Methods to Achieve Objective 1

Research will continue to refine measurement of agricultural productivity, which measures how much output one can obtain from a given quantity of inputs, or conversely, the resource requirements to generate a given quantity of output (USDA-ERS, UC-Davis, Arizona, and Wyoming). Measuring productivity accurately is a non-trivial issue, as one must determine how to measure changes in the quality of inputs. Developing input data for developing countries is especially challenging. Productivity measures may also account for positive and negative effects of production on the environment. The USDA Economic Research Service (ERS) is responsible for constructing the agricultural productivity accounts for US agriculture. These accounts generate the official estimates of productivity in the U.S. farm sector. They include estimates of outputs, inputs, and total factor productivity (TFP), the preferred measure of innovation according to the Advisory Committee on Measuring Innovation in the 21st Century (Schramm et al. 2008). The Advisory Committee was established by the Secretary of Commerce to recommend ways to improve the measurement of innovation in the economy.

NC-1034 (and its predecessor projects) play a central role in developing, improving, and implementing methods to measure US agricultural productivity. ERS economists responsible for productivity measurement are NC-1034 participants, while NC-1034 academic participants have worked closely in collaboration with ERS on some aspects in addition to independently conducting pioneering work on productivity measurement. In 2014, ERS commissioned an external review committee to evaluate how ERS develops and communicates productivity measures and to recommend improved methods. Two academic NC-1034 participants were lead coordinating authors of the final review report, published in May 2015. In addition, four other NC-1034 participants prepared written stakeholder recommendations published in the report, while two other NC-1034 members served as reviewers of earlier manuscript drafts.

The report acknowledged "The USDA Economic Research Service has emerged as an acknowledged intellectual leader in construction and integration of national and state-level productivity accounts in agriculture. The national and state-level ERS productivity measures are widely referred to and used, and international sectoral comparisons rely on the ERS production accounts for foundation methodology in constructing agricultural productivity accounts in other countries." The report (http://ses.wsu.edu/wp-content/uploads/2015/06/WP2015-12.pdf) also made recommendations for advances and improvements in productivity measurement. These include improved measurement of inputs (land, labor, non-land capital, and intermediate inputs), outputs, quality adjustments, R&D measurement, state-level productivity measurements, and international productivity comparisons. Complementary and parallel research by NC-1034 members have continued to improve U.S. state-level and international estimates of agricultural productivity. Some of this research has culminated in a group of NC-1034 members receiving awards from the Agricultural and Applied Economics Association, the Western Agricultural Economics Association, and the Australian Agricultural and Resource Economics Society (Alston, et al., 2010). Over the life of the new project, NC-1034 participants will continue to collaborate with ERS economists to implement recommended improvements. Annual NC-1034 research symposia will provide an additional forum to share ideas and methods. An NC-1034 symposium contributed to the edited volume on agricultural productivity measurement edited by two NC-1034 members, with seven NC-1034 members serving as contributors to volume chapters (Ball and Norton, 2012).

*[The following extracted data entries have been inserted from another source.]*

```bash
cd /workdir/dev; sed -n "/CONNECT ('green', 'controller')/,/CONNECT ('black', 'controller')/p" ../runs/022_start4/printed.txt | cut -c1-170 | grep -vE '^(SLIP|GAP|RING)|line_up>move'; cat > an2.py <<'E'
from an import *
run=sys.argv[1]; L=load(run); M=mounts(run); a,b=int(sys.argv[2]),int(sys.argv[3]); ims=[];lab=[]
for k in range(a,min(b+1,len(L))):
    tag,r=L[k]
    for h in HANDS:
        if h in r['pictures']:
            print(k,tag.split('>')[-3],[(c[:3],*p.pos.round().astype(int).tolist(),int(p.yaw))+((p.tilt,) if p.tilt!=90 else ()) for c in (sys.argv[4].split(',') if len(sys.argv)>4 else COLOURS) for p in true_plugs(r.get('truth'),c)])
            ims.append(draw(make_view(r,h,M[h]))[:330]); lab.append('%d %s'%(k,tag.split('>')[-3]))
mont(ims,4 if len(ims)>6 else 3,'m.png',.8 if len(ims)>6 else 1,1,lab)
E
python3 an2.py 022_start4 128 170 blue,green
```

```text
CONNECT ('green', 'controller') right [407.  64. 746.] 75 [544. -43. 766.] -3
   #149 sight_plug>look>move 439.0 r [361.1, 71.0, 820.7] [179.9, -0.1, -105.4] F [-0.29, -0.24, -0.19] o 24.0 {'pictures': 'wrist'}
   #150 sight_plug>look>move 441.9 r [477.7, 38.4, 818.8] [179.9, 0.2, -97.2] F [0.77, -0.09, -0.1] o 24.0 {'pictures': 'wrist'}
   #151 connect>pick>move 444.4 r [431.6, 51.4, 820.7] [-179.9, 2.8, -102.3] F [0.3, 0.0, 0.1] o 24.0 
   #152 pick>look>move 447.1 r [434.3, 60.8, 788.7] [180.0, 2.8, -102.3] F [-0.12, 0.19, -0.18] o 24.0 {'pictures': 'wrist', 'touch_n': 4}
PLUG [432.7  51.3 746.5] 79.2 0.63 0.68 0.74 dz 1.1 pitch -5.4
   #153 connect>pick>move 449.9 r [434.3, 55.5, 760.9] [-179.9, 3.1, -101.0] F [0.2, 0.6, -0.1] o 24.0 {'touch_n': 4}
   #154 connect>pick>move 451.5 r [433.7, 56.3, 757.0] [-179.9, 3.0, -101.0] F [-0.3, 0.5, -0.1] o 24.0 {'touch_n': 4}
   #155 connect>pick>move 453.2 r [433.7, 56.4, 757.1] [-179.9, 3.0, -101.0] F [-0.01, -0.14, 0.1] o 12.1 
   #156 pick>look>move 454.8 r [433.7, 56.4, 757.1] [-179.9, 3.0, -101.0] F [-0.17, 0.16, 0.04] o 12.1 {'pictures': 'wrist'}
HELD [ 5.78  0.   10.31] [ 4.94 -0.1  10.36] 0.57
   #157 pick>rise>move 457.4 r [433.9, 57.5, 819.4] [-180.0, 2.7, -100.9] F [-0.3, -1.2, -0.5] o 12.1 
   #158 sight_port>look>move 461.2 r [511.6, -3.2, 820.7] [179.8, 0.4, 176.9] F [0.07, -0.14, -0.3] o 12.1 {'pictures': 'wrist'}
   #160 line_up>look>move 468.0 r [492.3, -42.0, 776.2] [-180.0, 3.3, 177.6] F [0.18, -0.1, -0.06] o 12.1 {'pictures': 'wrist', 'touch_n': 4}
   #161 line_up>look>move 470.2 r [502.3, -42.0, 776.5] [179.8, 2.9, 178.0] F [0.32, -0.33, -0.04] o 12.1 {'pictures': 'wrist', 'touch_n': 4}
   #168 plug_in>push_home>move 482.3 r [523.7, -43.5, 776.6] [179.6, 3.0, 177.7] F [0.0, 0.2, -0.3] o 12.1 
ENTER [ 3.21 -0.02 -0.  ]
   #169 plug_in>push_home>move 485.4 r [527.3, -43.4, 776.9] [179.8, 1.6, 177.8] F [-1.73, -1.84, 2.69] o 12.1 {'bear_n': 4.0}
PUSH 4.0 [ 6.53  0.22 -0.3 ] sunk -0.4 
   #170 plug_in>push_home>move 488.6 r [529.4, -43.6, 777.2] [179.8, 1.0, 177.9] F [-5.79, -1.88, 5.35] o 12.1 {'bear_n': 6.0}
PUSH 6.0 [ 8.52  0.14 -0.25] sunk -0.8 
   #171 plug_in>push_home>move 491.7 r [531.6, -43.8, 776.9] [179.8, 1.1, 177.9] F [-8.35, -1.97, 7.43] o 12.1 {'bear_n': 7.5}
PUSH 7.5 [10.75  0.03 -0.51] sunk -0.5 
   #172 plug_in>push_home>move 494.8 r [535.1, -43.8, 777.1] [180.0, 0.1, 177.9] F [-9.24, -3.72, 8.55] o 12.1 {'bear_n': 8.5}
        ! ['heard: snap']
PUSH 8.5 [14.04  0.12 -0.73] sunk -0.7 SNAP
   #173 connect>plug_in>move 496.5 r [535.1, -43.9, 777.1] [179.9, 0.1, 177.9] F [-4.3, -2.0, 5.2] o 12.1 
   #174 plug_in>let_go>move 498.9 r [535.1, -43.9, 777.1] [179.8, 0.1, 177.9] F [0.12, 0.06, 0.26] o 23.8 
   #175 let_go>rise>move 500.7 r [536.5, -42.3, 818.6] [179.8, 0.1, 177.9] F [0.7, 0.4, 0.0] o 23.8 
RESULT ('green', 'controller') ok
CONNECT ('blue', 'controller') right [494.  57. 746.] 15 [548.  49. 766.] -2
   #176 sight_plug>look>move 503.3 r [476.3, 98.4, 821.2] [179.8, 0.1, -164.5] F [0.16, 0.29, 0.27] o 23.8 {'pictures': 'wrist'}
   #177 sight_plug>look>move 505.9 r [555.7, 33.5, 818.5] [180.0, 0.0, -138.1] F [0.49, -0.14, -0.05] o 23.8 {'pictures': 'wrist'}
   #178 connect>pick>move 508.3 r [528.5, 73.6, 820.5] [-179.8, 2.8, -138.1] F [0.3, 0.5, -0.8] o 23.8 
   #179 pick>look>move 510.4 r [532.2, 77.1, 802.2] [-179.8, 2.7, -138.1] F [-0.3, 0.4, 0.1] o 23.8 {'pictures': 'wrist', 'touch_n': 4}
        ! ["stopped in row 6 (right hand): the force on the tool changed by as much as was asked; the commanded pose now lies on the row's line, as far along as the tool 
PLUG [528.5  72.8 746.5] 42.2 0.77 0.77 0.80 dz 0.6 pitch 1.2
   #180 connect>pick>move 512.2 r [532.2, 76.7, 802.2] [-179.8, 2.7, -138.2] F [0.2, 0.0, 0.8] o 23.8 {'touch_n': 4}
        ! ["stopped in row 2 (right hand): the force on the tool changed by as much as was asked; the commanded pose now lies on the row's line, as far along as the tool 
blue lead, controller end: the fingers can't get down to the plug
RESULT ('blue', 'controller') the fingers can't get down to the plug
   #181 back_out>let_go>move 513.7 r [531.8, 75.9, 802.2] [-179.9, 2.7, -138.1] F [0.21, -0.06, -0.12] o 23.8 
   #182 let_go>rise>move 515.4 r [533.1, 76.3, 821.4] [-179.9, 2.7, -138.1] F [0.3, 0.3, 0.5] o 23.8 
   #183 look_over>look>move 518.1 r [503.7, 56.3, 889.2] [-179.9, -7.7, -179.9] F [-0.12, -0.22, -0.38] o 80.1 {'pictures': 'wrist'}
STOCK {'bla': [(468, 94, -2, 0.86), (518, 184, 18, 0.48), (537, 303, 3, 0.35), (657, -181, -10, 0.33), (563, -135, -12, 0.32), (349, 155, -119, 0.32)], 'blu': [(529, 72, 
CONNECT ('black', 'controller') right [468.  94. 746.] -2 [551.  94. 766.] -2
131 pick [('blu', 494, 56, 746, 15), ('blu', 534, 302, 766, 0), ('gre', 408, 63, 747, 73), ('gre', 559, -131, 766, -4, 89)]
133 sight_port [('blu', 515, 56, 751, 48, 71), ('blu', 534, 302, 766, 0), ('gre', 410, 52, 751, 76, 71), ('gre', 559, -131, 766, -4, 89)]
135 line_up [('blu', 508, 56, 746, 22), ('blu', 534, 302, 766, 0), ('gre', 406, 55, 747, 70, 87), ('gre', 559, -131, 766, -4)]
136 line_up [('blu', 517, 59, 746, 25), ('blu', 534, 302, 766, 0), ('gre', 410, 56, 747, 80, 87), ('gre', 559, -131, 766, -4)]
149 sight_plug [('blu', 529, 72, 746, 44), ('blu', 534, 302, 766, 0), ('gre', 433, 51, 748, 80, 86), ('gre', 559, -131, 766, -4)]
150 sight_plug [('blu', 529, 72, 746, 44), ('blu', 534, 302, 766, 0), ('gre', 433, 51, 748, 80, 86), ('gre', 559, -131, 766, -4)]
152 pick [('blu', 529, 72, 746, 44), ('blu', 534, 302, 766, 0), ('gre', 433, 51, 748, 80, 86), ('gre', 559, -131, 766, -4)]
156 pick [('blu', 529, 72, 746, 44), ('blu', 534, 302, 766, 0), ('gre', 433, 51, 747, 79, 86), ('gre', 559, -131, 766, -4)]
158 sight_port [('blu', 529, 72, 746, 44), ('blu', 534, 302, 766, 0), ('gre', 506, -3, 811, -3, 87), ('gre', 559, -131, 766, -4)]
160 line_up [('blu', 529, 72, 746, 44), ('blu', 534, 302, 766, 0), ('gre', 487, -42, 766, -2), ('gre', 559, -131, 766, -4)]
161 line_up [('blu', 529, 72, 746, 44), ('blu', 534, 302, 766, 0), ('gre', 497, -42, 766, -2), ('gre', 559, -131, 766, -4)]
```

In addition, NC-1034 participants will be engaged in developing updated measures of international and US state-level productivity. Another area of methods development will be accounting for environmental impacts and natural resource use in productivity accounts as well as evaluation of methods for estimating "water footprints", "carbon footprints", and other environmental indicators.

The loss of reliable farm labor data has been primarily responsible for discontinuing the widely used and important state-level U.S. agricultural productivity accounts. This is a great hindrance to high quality research on the economics of U.S. agriculture important for public and private decision making. USDA-ERS researchers will work on developing new approach and data sources to measure quality-adjusted state-level labor indices so that state productivity accounts can be restored

An ongoing concern is how fast U.S. and global agricultural productivity will continue to grow. Although economists are not in complete agreement, there is new and troubling evidence that agricultural productivity growth is slowing down. This leads to policy questions of what has accounted for this slowdown and what might be done to reverse it. A related question is how might climate change be contributing to this? Productivity growth has implications for U.S. agricultural exports, world commodity prices, and food security. Agricultural productivity growth accounts for a rising share of the increase in agricultural production, easing pressure on natural resources to supply the rising demand for food. New econometric methods will be combined with conventional and improved measures of agricultural inputs and outputs and the climate to improve assessments of productivity trends.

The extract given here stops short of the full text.